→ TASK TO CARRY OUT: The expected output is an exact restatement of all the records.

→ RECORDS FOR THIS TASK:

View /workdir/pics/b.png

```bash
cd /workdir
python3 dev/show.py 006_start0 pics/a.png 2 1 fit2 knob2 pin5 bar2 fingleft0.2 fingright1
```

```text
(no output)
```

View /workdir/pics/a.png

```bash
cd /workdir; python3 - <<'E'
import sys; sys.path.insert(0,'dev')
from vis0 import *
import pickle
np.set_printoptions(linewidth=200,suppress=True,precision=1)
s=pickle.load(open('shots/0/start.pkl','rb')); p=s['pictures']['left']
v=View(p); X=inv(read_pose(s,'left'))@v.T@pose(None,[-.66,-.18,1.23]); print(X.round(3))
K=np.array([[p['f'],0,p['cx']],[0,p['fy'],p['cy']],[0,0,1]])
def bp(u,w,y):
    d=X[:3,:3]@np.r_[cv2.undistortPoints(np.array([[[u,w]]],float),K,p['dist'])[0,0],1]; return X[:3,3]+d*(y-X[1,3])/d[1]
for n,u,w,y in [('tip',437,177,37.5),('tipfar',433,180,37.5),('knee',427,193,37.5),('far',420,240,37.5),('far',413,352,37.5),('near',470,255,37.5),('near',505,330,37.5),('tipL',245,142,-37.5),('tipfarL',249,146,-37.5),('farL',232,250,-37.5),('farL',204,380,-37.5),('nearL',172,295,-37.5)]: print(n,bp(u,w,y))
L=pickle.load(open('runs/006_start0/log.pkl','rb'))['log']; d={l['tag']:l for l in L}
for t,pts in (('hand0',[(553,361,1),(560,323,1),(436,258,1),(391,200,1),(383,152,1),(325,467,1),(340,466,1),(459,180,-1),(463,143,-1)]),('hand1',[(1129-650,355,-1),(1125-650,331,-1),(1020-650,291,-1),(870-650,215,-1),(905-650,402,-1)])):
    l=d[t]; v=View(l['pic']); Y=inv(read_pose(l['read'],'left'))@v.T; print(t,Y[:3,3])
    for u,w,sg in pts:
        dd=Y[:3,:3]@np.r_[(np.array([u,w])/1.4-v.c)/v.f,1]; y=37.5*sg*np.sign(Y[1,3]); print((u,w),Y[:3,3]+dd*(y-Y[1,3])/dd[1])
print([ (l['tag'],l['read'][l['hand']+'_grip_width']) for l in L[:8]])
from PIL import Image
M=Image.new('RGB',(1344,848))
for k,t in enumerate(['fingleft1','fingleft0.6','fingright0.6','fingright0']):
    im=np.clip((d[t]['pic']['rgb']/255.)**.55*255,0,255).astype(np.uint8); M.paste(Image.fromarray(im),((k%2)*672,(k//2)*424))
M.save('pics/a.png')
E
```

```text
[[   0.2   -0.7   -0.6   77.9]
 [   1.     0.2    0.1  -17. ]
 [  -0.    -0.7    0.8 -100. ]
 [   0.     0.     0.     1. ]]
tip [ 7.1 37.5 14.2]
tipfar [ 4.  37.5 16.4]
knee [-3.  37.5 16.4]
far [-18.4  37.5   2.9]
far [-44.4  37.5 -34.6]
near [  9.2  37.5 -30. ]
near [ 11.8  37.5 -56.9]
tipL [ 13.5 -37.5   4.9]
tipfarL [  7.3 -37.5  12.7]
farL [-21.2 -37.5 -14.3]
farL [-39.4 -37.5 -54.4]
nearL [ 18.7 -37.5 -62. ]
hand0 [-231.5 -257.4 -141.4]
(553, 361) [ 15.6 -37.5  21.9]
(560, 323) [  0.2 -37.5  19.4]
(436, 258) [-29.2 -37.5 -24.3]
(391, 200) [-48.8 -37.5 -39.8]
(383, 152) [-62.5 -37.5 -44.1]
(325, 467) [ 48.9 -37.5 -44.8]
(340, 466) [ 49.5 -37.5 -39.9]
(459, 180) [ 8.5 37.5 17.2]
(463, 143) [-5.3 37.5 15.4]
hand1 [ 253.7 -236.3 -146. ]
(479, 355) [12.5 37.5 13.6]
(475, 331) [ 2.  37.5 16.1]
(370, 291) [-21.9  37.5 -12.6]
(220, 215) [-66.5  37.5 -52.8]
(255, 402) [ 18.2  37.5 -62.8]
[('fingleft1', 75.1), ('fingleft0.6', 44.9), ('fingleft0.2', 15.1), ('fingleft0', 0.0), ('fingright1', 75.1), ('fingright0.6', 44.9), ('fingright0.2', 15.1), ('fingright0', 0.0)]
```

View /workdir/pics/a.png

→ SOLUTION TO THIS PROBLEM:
View /workdir/pics/b.png

```bash
cd /workdir
python3 dev/show.py 006_start0 pics/a.png 2 1 fit2 knob2 pin5 bar2 fingleft0.2 fingright1
```

```text
(no output)
```

View /workdir/pics/a.png

```bash
cd /workdir; python3 - <<'E'
import sys; sys.path.insert(0,'dev')
from vis0 import *
import pickle
np.set_printoptions(linewidth=200,suppress=True,precision=1)
s=pickle.load(open('shots/0/start.pkl','rb')); p=s['pictures']['left']
v=View(p); X=inv(read_pose(s,'left'))@v.T@pose(None,[-.66,-.18,1.23]); print(X.round(3))
K=np.array([[p['f'],0,p['cx']],[0,p['fy'],p['cy']],[0,0,1]])
def bp(u,w,y):
    d=X[:3,:3]@np.r_[cv2.undistortPoints(np.array([[[u,w]]],float),K,p['dist'])[0,0],1]; return X[:3,3]+d*(y-X[1,3])/d[1]
for n,u,w,y in [('tip',437,177,37.5),('tipfar',433,180,37.5),('knee',427,193,37.5),('far',420,240,37.5),('far',413,352,37.5),('near',470,255,37.5),('near',505,330,37.5),('tipL',245,142,-37.5),('tipfarL',249,146,-37.5),('farL',232,250,-37.5),('farL',204,380,-37.5),('nearL',172,295,-37.5)]: print(n,bp(u,w,y))
L=pickle.load(open('runs/006_start0/log.pkl','rb'))['log']; d={l['tag']:l for l in L}
for t,pts in (('hand0',[(553,361,1),(560,323,1),(436,258,1),(391,200,1),(383,152,1),(325,467,1),(340,466,1),(459,180,-1),(463,143,-1)]),('hand1',[(1129-650,355,-1),(1125-650,331,-1),(1020-650,291,-1),(870-650,215,-1),(905-650,402,-1)])):
    l=d[t]; v=View(l['pic']); Y=inv(read_pose(l['read'],'left'))@v.T; print(t,Y[:3,3])
    for u,w,sg in pts:
        dd=Y[:3,:3]@np.r_[(np.array([u,w])/1.4-v.c)/v.f,1]; y=37.5*sg*np.sign(Y[1,3]); print((u,w),Y[:3,3]+dd*(y-Y[1,3])/dd[1])
print([ (l['tag'],l['read'][l['hand']+'_grip_width']) for l in L[:8]])
from PIL import Image
M=Image.new('RGB',(1344,848))
for k,t in enumerate(['fingleft1','fingleft0.6','fingright0.6','fingright0']):
    im=np.clip((d[t]['pic']['rgb']/255.)**.55*255,0,255).astype(np.uint8); M.paste(Image.fromarray(im),((k%2)*672,(k//2)*424))
M.save('pics/a.png')
E
```

```text
[[   0.2   -0.7   -0.6   77.9]
 [   1.     0.2    0.1  -17. ]
 [  -0.    -0.7    0.8 -100. ]
 [   0.     0.     0.     1. ]]
tip [ 7.1 37.5 14.2]
tipfar [ 4.  37.5 16.4]
knee [-3.  37.5 16.4]
far [-18.4  37.5   2.9]
far [-44.4  37.5 -34.6]
near [  9.2  37.5 -30. ]
near [ 11.8  37.5 -56.9]
tipL [ 13.5 -37.5   4.9]
tipfarL [  7.3 -37.5  12.7]
farL [-21.2 -37.5 -14.3]
farL [-39.4 -37.5 -54.4]
nearL [ 18.7 -37.5 -62. ]
hand0 [-231.5 -257.4 -141.4]
(553, 361) [ 15.6 -37.5  21.9]
(560, 323) [  0.2 -37.5  19.4]
(436, 258) [-29.2 -37.5 -24.3]
(391, 200) [-48.8 -37.5 -39.8]
(383, 152) [-62.5 -37.5 -44.1]
(325, 467) [ 48.9 -37.5 -44.8]
(340, 466) [ 49.5 -37.5 -39.9]
(459, 180) [ 8.5 37.5 17.2]
(463, 143) [-5.3 37.5 15.4]
hand1 [ 253.7 -236.3 -146. ]
(479, 355) [12.5 37.5 13.6]
(475, 331) [ 2.  37.5 16.1]
(370, 291) [-21.9  37.5 -12.6]
(220, 215) [-66.5  37.5 -52.8]
(255, 402) [ 18.2  37.5 -62.8]
[('fingleft1', 75.1), ('fingleft0.6', 44.9), ('fingleft0.2', 15.1), ('fingleft0', 0.0), ('fingright1', 75.1), ('fingright0.6', 44.9), ('fingright0.2', 15.1), ('fingright0', 0.0)]
```

View /workdir/pics/a.png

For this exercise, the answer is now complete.